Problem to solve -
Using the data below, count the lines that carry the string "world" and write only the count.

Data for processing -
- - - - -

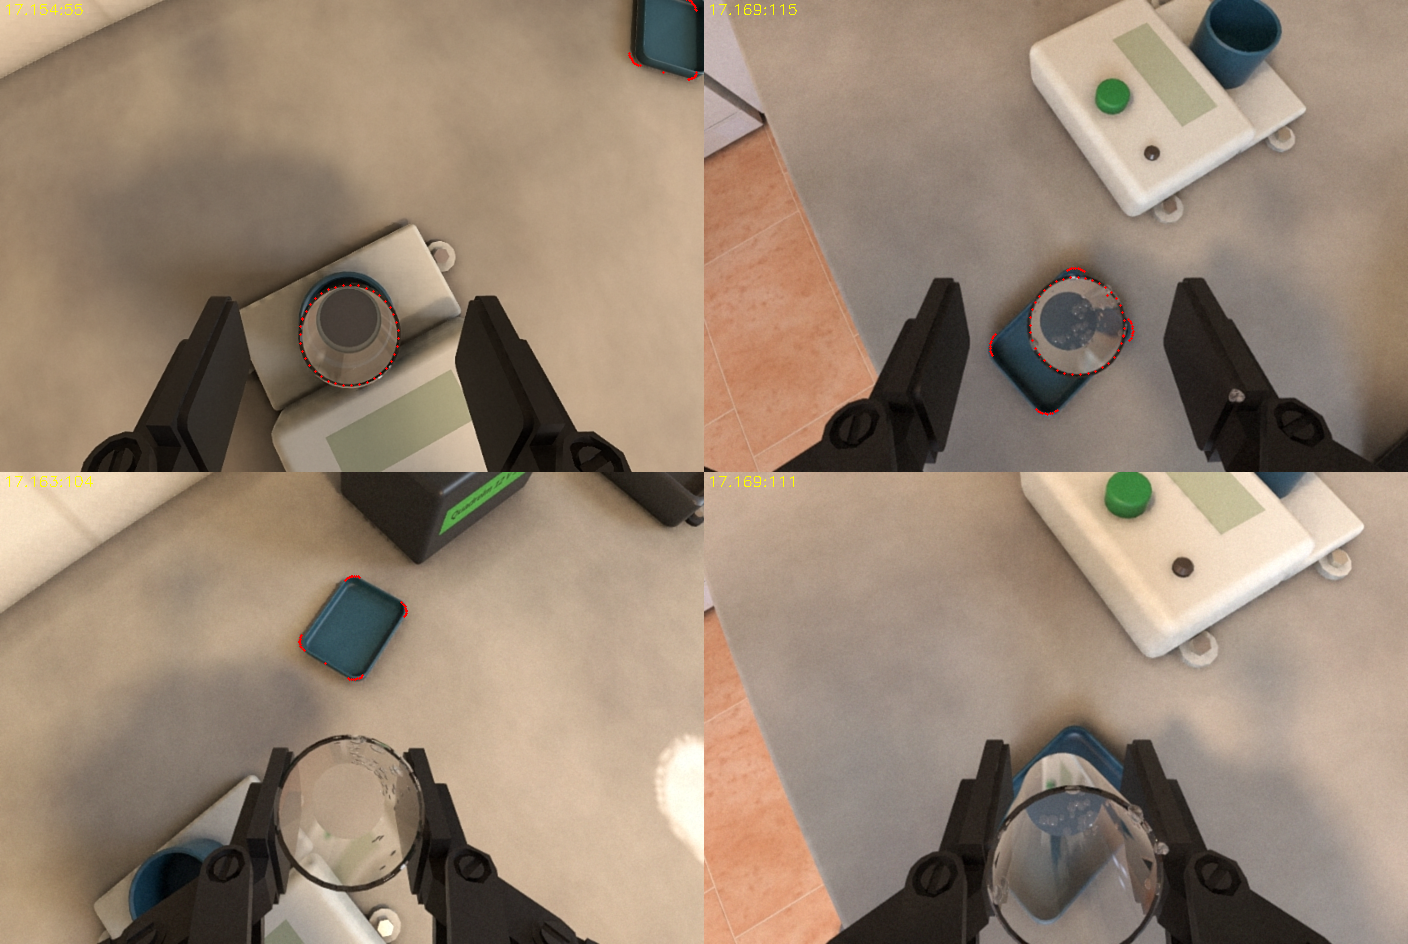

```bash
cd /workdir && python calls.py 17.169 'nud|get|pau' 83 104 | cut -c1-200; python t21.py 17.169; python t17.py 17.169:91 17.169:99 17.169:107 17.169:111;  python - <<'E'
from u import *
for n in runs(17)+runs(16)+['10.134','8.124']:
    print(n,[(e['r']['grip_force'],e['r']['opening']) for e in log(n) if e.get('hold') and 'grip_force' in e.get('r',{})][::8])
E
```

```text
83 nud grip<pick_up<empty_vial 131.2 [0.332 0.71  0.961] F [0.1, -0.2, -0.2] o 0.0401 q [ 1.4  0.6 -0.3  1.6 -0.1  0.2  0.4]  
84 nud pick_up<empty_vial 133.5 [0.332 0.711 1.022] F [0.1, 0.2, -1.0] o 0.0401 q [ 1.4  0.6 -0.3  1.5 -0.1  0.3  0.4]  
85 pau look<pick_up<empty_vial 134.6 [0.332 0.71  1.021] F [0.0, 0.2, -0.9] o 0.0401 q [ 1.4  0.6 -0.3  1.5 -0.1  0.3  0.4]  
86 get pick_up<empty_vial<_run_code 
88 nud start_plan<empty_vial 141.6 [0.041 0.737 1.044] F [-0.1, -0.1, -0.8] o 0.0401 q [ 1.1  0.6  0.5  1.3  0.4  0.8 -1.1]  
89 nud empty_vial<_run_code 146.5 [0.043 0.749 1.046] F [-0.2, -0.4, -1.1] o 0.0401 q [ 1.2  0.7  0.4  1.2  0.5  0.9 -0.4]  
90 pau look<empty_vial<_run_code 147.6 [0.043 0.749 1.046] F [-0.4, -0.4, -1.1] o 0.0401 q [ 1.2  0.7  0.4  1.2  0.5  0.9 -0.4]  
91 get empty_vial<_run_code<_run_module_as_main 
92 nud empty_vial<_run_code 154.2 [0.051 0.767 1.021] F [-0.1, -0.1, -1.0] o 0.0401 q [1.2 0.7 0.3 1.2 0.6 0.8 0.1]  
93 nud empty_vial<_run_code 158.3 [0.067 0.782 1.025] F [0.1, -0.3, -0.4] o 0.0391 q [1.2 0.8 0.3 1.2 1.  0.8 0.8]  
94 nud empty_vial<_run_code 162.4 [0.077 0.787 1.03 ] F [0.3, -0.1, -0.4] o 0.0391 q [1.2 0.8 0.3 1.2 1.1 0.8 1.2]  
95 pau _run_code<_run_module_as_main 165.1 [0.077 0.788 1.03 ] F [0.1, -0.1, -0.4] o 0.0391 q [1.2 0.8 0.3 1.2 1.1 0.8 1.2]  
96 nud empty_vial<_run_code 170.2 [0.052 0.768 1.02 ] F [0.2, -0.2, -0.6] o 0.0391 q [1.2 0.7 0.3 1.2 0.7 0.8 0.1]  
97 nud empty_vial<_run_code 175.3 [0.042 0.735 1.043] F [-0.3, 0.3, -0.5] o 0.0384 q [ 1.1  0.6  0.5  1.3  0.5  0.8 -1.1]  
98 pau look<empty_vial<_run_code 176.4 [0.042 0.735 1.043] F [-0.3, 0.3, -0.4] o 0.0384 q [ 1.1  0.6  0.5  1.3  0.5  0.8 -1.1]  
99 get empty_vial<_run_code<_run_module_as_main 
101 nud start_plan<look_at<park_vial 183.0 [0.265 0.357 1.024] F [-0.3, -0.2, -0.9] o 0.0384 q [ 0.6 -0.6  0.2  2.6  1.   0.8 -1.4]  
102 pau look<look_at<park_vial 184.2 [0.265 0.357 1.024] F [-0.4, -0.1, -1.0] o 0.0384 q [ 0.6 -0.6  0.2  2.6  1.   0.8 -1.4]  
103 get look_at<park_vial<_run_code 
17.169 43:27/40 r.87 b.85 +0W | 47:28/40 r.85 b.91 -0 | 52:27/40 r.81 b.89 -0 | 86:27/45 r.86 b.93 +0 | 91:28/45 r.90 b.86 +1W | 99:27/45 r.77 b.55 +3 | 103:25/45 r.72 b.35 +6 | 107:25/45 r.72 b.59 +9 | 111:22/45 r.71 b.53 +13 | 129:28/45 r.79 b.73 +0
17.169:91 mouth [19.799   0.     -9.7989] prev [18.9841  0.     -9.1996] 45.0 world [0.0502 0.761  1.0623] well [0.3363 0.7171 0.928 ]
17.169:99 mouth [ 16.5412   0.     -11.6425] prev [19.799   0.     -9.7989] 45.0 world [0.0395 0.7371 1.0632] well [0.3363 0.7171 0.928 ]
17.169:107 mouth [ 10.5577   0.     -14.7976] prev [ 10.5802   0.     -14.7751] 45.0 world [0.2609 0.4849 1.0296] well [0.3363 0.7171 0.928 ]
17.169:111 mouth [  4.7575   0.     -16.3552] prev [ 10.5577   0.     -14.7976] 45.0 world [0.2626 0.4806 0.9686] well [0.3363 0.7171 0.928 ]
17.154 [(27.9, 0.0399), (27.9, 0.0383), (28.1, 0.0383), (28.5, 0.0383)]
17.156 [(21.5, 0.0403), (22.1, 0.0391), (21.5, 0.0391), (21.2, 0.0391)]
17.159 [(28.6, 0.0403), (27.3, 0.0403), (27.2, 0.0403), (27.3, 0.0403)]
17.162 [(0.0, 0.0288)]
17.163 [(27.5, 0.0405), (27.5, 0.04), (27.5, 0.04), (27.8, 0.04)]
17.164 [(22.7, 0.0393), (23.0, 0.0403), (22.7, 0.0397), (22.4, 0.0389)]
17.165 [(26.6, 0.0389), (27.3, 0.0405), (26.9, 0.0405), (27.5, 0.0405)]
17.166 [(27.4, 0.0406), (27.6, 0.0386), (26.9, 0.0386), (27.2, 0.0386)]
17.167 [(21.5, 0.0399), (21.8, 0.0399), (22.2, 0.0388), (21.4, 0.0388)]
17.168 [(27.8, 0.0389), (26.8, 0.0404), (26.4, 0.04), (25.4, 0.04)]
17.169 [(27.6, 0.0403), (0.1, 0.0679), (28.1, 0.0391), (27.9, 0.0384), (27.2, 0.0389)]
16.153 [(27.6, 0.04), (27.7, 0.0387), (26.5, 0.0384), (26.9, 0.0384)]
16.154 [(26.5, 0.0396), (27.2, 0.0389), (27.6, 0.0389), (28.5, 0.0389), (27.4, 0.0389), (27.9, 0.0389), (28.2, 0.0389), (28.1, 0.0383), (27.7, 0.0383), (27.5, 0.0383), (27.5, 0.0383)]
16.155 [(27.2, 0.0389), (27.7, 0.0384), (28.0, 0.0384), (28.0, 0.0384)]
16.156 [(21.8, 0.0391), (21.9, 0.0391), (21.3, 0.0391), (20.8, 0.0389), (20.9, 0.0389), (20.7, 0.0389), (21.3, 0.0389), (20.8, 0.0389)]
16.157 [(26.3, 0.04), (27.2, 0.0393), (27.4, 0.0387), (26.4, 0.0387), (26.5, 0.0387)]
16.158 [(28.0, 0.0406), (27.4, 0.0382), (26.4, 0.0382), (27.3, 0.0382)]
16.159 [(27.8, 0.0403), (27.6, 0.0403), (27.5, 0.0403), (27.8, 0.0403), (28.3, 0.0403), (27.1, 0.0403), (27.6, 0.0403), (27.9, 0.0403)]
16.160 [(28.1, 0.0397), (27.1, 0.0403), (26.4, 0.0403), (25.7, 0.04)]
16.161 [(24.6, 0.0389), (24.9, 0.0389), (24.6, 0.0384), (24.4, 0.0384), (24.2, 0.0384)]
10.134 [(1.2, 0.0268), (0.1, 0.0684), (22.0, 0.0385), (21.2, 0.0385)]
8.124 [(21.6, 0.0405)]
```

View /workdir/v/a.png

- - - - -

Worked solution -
4